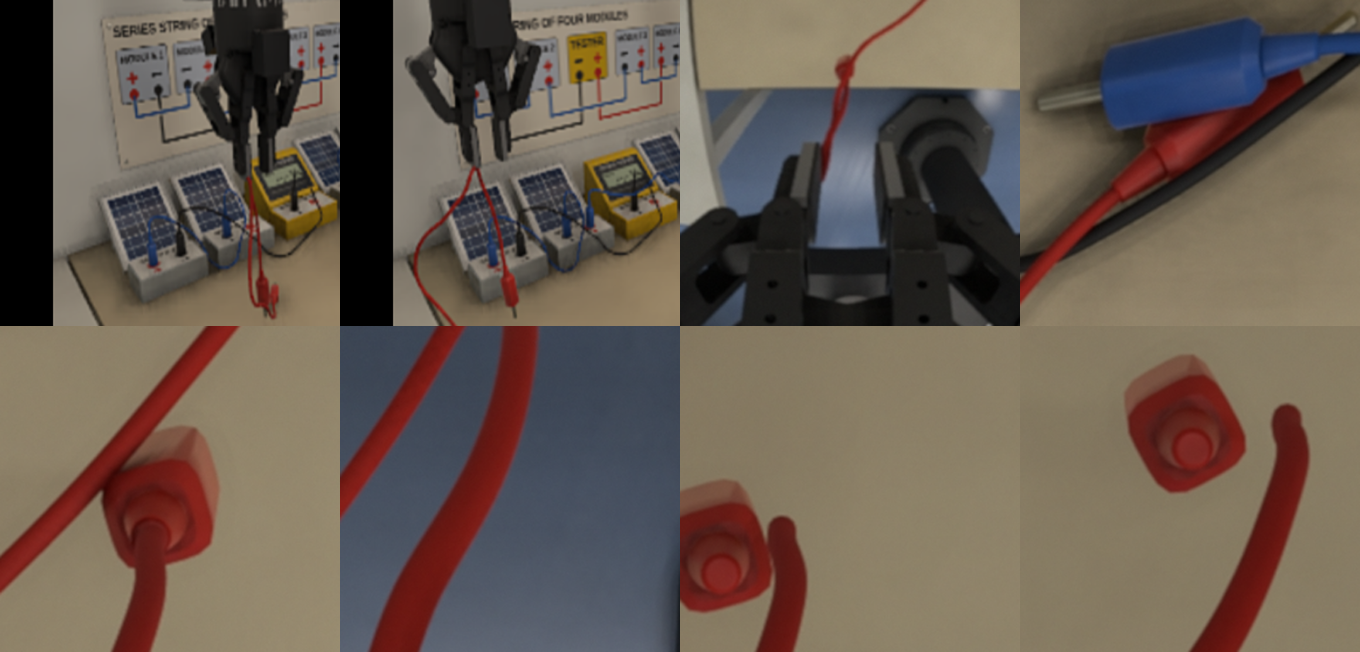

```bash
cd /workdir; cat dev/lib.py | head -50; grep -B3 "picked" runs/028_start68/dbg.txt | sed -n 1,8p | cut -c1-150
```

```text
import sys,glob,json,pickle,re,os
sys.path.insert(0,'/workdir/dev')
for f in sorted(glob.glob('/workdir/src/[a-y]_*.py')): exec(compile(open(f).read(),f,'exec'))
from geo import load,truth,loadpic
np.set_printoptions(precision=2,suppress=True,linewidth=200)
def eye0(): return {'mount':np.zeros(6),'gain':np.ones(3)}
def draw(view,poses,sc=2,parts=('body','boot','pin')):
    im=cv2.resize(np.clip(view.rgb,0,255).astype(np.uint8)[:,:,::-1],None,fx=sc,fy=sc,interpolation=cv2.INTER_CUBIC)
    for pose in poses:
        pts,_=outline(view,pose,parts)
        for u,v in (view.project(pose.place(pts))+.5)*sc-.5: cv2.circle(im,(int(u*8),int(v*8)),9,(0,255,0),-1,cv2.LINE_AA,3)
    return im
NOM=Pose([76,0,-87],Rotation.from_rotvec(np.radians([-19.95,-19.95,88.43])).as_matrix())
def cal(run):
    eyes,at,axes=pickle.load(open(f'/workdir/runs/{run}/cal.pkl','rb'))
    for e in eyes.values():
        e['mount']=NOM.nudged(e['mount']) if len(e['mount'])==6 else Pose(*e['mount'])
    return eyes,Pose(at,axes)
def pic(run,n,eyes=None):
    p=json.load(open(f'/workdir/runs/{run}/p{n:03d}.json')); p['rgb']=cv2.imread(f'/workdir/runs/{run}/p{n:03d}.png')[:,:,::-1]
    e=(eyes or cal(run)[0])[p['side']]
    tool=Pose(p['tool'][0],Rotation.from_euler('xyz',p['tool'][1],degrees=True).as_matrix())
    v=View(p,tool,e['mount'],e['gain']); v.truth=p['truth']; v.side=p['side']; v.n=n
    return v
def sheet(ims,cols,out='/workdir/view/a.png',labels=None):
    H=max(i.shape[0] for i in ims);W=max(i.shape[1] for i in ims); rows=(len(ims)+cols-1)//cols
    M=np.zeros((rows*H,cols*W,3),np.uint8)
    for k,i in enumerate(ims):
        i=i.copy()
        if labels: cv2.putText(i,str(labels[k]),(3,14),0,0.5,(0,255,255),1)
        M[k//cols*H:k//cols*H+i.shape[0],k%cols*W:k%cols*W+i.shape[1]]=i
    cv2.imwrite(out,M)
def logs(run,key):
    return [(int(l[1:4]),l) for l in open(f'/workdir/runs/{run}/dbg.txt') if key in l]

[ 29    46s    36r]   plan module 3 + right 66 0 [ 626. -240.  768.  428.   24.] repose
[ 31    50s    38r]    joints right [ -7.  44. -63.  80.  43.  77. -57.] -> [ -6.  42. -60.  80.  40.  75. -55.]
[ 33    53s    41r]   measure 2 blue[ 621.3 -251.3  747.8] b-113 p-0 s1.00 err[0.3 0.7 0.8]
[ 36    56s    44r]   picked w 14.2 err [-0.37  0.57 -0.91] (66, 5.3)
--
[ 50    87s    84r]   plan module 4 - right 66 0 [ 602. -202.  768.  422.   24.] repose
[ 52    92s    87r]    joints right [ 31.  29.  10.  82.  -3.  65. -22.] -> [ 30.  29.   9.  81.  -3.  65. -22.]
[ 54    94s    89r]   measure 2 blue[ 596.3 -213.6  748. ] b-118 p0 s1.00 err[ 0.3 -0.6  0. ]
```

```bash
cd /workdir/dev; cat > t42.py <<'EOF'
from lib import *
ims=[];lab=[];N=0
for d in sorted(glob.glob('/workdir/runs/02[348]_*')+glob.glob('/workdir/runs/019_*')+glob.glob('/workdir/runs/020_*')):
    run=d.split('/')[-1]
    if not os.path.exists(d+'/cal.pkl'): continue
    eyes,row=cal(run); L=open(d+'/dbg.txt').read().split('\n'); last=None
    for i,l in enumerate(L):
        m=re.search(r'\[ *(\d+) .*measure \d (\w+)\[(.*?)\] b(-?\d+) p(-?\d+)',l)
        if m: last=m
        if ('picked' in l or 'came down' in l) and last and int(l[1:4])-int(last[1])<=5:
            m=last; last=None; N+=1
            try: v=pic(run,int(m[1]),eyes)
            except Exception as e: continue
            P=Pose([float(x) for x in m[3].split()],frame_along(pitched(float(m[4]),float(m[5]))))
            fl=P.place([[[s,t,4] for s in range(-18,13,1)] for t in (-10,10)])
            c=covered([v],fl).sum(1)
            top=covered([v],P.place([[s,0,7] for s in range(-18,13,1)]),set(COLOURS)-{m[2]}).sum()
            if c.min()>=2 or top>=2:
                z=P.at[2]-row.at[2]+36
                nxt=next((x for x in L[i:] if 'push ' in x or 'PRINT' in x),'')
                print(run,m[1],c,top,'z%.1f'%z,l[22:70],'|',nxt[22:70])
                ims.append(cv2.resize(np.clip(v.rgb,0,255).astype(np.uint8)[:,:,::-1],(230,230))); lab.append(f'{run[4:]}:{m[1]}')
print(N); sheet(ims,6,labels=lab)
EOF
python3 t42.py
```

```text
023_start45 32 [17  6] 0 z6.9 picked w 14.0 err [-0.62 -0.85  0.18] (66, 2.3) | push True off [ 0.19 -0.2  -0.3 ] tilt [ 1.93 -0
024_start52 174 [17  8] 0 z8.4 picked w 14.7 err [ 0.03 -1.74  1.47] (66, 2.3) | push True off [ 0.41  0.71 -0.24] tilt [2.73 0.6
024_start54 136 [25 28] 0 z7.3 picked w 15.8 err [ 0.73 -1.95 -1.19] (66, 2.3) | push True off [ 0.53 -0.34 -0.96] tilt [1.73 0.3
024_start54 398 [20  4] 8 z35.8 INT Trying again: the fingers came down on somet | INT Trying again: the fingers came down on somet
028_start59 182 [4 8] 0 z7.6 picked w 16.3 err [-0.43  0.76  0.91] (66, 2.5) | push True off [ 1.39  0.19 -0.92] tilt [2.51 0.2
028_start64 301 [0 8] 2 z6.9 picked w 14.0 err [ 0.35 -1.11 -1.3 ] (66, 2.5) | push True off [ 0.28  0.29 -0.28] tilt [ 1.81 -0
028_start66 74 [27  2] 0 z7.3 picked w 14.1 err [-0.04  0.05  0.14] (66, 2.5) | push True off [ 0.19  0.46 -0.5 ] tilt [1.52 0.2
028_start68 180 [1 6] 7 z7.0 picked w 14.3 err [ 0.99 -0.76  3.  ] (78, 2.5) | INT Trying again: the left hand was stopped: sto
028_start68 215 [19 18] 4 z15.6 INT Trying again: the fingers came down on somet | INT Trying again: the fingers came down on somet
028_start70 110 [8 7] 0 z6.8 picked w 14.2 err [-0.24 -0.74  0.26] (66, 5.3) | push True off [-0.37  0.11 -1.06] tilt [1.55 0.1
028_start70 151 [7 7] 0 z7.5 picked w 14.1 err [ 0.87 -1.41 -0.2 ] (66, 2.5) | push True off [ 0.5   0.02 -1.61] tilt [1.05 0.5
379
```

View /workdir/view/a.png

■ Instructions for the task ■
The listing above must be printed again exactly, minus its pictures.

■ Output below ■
```bash
cd /workdir; cat dev/lib.py | head -50; grep -B3 "picked" runs/028_start68/dbg.txt | sed -n 1,8p | cut -c1-150
```

```text
import sys,glob,json,pickle,re,os
sys.path.insert(0,'/workdir/dev')
for f in sorted(glob.glob('/workdir/src/[a-y]_*.py')): exec(compile(open(f).read(),f,'exec'))
from geo import load,truth,loadpic
np.set_printoptions(precision=2,suppress=True,linewidth=200)
def eye0(): return {'mount':np.zeros(6),'gain':np.ones(3)}
def draw(view,poses,sc=2,parts=('body','boot','pin')):
    im=cv2.resize(np.clip(view.rgb,0,255).astype(np.uint8)[:,:,::-1],None,fx=sc,fy=sc,interpolation=cv2.INTER_CUBIC)
    for pose in poses:
        pts,_=outline(view,pose,parts)
        for u,v in (view.project(pose.place(pts))+.5)*sc-.5: cv2.circle(im,(int(u*8),int(v*8)),9,(0,255,0),-1,cv2.LINE_AA,3)
    return im
NOM=Pose([76,0,-87],Rotation.from_rotvec(np.radians([-19.95,-19.95,88.43])).as_matrix())
def cal(run):
    eyes,at,axes=pickle.load(open(f'/workdir/runs/{run}/cal.pkl','rb'))
    for e in eyes.values():
        e['mount']=NOM.nudged(e['mount']) if len(e['mount'])==6 else Pose(*e['mount'])
    return eyes,Pose(at,axes)
def pic(run,n,eyes=None):
    p=json.load(open(f'/workdir/runs/{run}/p{n:03d}.json')); p['rgb']=cv2.imread(f'/workdir/runs/{run}/p{n:03d}.png')[:,:,::-1]
    e=(eyes or cal(run)[0])[p['side']]
    tool=Pose(p['tool'][0],Rotation.from_euler('xyz',p['tool'][1],degrees=True).as_matrix())
    v=View(p,tool,e['mount'],e['gain']); v.truth=p['truth']; v.side=p['side']; v.n=n
    return v
def sheet(ims,cols,out='/workdir/view/a.png',labels=None):
    H=max(i.shape[0] for i in ims);W=max(i.shape[1] for i in ims); rows=(len(ims)+cols-1)//cols
    M=np.zeros((rows*H,cols*W,3),np.uint8)
    for k,i in enumerate(ims):
        i=i.copy()
        if labels: cv2.putText(i,str(labels[k]),(3,14),0,0.5,(0,255,255),1)
        M[k//cols*H:k//cols*H+i.shape[0],k%cols*W:k%cols*W+i.shape[1]]=i
    cv2.imwrite(out,M)
def logs(run,key):
    return [(int(l[1:4]),l) for l in open(f'/workdir/runs/{run}/dbg.txt') if key in l]

[ 29    46s    36r]   plan module 3 + right 66 0 [ 626. -240.  768.  428.   24.] repose
[ 31    50s    38r]    joints right [ -7.  44. -63.  80.  43.  77. -57.] -> [ -6.  42. -60.  80.  40.  75. -55.]
[ 33    53s    41r]   measure 2 blue[ 621.3 -251.3  747.8] b-113 p-0 s1.00 err[0.3 0.7 0.8]
[ 36    56s    44r]   picked w 14.2 err [-0.37  0.57 -0.91] (66, 5.3)
--
[ 50    87s    84r]   plan module 4 - right 66 0 [ 602. -202.  768.  422.   24.] repose
[ 52    92s    87r]    joints right [ 31.  29.  10.  82.  -3.  65. -22.] -> [ 30.  29.   9.  81.  -3.  65. -22.]
[ 54    94s    89r]   measure 2 blue[ 596.3 -213.6  748. ] b-118 p0 s1.00 err[ 0.3 -0.6  0. ]
```

```bash
cd /workdir/dev; cat > t42.py <<'EOF'
from lib import *
ims=[];lab=[];N=0
for d in sorted(glob.glob('/workdir/runs/02[348]_*')+glob.glob('/workdir/runs/019_*')+glob.glob('/workdir/runs/020_*')):
    run=d.split('/')[-1]
    if not os.path.exists(d+'/cal.pkl'): continue
    eyes,row=cal(run); L=open(d+'/dbg.txt').read().split('\n'); last=None
    for i,l in enumerate(L):
        m=re.search(r'\[ *(\d+) .*measure \d (\w+)\[(.*?)\] b(-?\d+) p(-?\d+)',l)
        if m: last=m
        if ('picked' in l or 'came down' in l) and last and int(l[1:4])-int(last[1])<=5:
            m=last; last=None; N+=1
            try: v=pic(run,int(m[1]),eyes)
            except Exception as e: continue
            P=Pose([float(x) for x in m[3].split()],frame_along(pitched(float(m[4]),float(m[5]))))
            fl=P.place([[[s,t,4] for s in range(-18,13,1)] for t in (-10,10)])
            c=covered([v],fl).sum(1)
            top=covered([v],P.place([[s,0,7] for s in range(-18,13,1)]),set(COLOURS)-{m[2]}).sum()
            if c.min()>=2 or top>=2:
                z=P.at[2]-row.at[2]+36
                nxt=next((x for x in L[i:] if 'push ' in x or 'PRINT' in x),'')
                print(run,m[1],c,top,'z%.1f'%z,l[22:70],'|',nxt[22:70])
                ims.append(cv2.resize(np.clip(v.rgb,0,255).astype(np.uint8)[:,:,::-1],(230,230))); lab.append(f'{run[4:]}:{m[1]}')
print(N); sheet(ims,6,labels=lab)
EOF
python3 t42.py
```

```text
023_start45 32 [17  6] 0 z6.9 picked w 14.0 err [-0.62 -0.85  0.18] (66, 2.3) | push True off [ 0.19 -0.2  -0.3 ] tilt [ 1.93 -0
024_start52 174 [17  8] 0 z8.4 picked w 14.7 err [ 0.03 -1.74  1.47] (66, 2.3) | push True off [ 0.41  0.71 -0.24] tilt [2.73 0.6
024_start54 136 [25 28] 0 z7.3 picked w 15.8 err [ 0.73 -1.95 -1.19] (66, 2.3) | push True off [ 0.53 -0.34 -0.96] tilt [1.73 0.3
024_start54 398 [20  4] 8 z35.8 INT Trying again: the fingers came down on somet | INT Trying again: the fingers came down on somet
028_start59 182 [4 8] 0 z7.6 picked w 16.3 err [-0.43  0.76  0.91] (66, 2.5) | push True off [ 1.39  0.19 -0.92] tilt [2.51 0.2
028_start64 301 [0 8] 2 z6.9 picked w 14.0 err [ 0.35 -1.11 -1.3 ] (66, 2.5) | push True off [ 0.28  0.29 -0.28] tilt [ 1.81 -0
028_start66 74 [27  2] 0 z7.3 picked w 14.1 err [-0.04  0.05  0.14] (66, 2.5) | push True off [ 0.19  0.46 -0.5 ] tilt [1.52 0.2
028_start68 180 [1 6] 7 z7.0 picked w 14.3 err [ 0.99 -0.76  3.  ] (78, 2.5) | INT Trying again: the left hand was stopped: sto
028_start68 215 [19 18] 4 z15.6 INT Trying again: the fingers came down on somet | INT Trying again: the fingers came down on somet
028_start70 110 [8 7] 0 z6.8 picked w 14.2 err [-0.24 -0.74  0.26] (66, 5.3) | push True off [-0.37  0.11 -1.06] tilt [1.55 0.1
028_start70 151 [7 7] 0 z7.5 picked w 14.1 err [ 0.87 -1.41 -0.2 ] (66, 2.5) | push True off [ 0.5   0.02 -1.61] tilt [1.05 0.5
379
```

View /workdir/view/a.png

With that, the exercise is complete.